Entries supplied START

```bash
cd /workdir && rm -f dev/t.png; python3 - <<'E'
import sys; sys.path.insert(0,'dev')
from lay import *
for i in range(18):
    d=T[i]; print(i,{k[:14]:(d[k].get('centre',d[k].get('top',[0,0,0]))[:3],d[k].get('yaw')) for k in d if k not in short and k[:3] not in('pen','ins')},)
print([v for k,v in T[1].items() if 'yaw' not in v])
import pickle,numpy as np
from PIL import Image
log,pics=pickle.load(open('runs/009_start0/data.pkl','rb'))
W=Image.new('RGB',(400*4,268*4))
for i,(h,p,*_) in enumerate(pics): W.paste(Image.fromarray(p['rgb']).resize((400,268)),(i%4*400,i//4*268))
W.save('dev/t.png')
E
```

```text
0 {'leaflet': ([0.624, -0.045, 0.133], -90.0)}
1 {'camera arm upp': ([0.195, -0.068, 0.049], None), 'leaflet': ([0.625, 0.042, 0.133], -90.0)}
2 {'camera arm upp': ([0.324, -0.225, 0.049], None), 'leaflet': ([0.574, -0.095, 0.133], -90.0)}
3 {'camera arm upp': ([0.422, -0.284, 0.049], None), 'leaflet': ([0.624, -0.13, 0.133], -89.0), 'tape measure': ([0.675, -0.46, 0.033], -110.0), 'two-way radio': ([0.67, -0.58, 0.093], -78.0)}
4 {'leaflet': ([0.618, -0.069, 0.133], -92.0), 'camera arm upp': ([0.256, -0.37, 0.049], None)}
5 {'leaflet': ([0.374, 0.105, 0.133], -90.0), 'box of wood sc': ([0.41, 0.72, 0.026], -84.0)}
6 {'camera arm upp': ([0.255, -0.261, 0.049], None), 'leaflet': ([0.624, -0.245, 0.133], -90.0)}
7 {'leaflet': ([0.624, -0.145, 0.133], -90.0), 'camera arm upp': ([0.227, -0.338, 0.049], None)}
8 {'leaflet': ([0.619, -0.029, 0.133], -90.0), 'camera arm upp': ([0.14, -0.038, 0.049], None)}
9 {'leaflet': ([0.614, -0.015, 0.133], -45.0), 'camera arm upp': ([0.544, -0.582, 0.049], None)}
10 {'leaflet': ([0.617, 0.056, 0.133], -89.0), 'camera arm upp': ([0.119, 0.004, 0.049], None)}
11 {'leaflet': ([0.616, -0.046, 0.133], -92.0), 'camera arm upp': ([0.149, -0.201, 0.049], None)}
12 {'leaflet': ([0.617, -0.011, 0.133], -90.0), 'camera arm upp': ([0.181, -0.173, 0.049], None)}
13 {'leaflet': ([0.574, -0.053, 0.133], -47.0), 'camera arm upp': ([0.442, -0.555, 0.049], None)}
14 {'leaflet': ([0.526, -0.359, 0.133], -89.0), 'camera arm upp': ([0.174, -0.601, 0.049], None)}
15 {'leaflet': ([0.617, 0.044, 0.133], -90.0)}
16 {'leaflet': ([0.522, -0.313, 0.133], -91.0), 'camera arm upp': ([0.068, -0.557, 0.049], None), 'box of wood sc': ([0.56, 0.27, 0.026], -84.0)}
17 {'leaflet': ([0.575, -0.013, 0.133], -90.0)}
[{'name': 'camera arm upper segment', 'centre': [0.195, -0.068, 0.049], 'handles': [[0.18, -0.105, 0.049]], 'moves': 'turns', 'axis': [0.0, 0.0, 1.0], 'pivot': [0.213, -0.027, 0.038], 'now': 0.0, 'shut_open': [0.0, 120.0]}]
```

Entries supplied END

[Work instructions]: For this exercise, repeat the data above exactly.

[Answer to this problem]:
```bash
cd /workdir && rm -f dev/t.png; python3 - <<'E'
import sys; sys.path.insert(0,'dev')
from lay import *
for i in range(18):
    d=T[i]; print(i,{k[:14]:(d[k].get('centre',d[k].get('top',[0,0,0]))[:3],d[k].get('yaw')) for k in d if k not in short and k[:3] not in('pen','ins')},)
print([v for k,v in T[1].items() if 'yaw' not in v])
import pickle,numpy as np
from PIL import Image
log,pics=pickle.load(open('runs/009_start0/data.pkl','rb'))
W=Image.new('RGB',(400*4,268*4))
for i,(h,p,*_) in enumerate(pics): W.paste(Image.fromarray(p['rgb']).resize((400,268)),(i%4*400,i//4*268))
W.save('dev/t.png')
E
```

```text
0 {'leaflet': ([0.624, -0.045, 0.133], -90.0)}
1 {'camera arm upp': ([0.195, -0.068, 0.049], None), 'leaflet': ([0.625, 0.042, 0.133], -90.0)}
2 {'camera arm upp': ([0.324, -0.225, 0.049], None), 'leaflet': ([0.574, -0.095, 0.133], -90.0)}
3 {'camera arm upp': ([0.422, -0.284, 0.049], None), 'leaflet': ([0.624, -0.13, 0.133], -89.0), 'tape measure': ([0.675, -0.46, 0.033], -110.0), 'two-way radio': ([0.67, -0.58, 0.093], -78.0)}
4 {'leaflet': ([0.618, -0.069, 0.133], -92.0), 'camera arm upp': ([0.256, -0.37, 0.049], None)}
5 {'leaflet': ([0.374, 0.105, 0.133], -90.0), 'box of wood sc': ([0.41, 0.72, 0.026], -84.0)}
6 {'camera arm upp': ([0.255, -0.261, 0.049], None), 'leaflet': ([0.624, -0.245, 0.133], -90.0)}
7 {'leaflet': ([0.624, -0.145, 0.133], -90.0), 'camera arm upp': ([0.227, -0.338, 0.049], None)}
8 {'leaflet': ([0.619, -0.029, 0.133], -90.0), 'camera arm upp': ([0.14, -0.038, 0.049], None)}
9 {'leaflet': ([0.614, -0.015, 0.133], -45.0), 'camera arm upp': ([0.544, -0.582, 0.049], None)}
10 {'leaflet': ([0.617, 0.056, 0.133], -89.0), 'camera arm upp': ([0.119, 0.004, 0.049], None)}
11 {'leaflet': ([0.616, -0.046, 0.133], -92.0), 'camera arm upp': ([0.149, -0.201, 0.049], None)}
12 {'leaflet': ([0.617, -0.011, 0.133], -90.0), 'camera arm upp': ([0.181, -0.173, 0.049], None)}
13 {'leaflet': ([0.574, -0.053, 0.133], -47.0), 'camera arm upp': ([0.442, -0.555, 0.049], None)}
14 {'leaflet': ([0.526, -0.359, 0.133], -89.0), 'camera arm upp': ([0.174, -0.601, 0.049], None)}
15 {'leaflet': ([0.617, 0.044, 0.133], -90.0)}
16 {'leaflet': ([0.522, -0.313, 0.133], -91.0), 'camera arm upp': ([0.068, -0.557, 0.049], None), 'box of wood sc': ([0.56, 0.27, 0.026], -84.0)}
17 {'leaflet': ([0.575, -0.013, 0.133], -90.0)}
[{'name': 'camera arm upper segment', 'centre': [0.195, -0.068, 0.049], 'handles': [[0.18, -0.105, 0.049]], 'moves': 'turns', 'axis': [0.0, 0.0, 1.0], 'pivot': [0.213, -0.027, 0.038], 'now': 0.0, 'shut_open': [0.0, 120.0]}]
```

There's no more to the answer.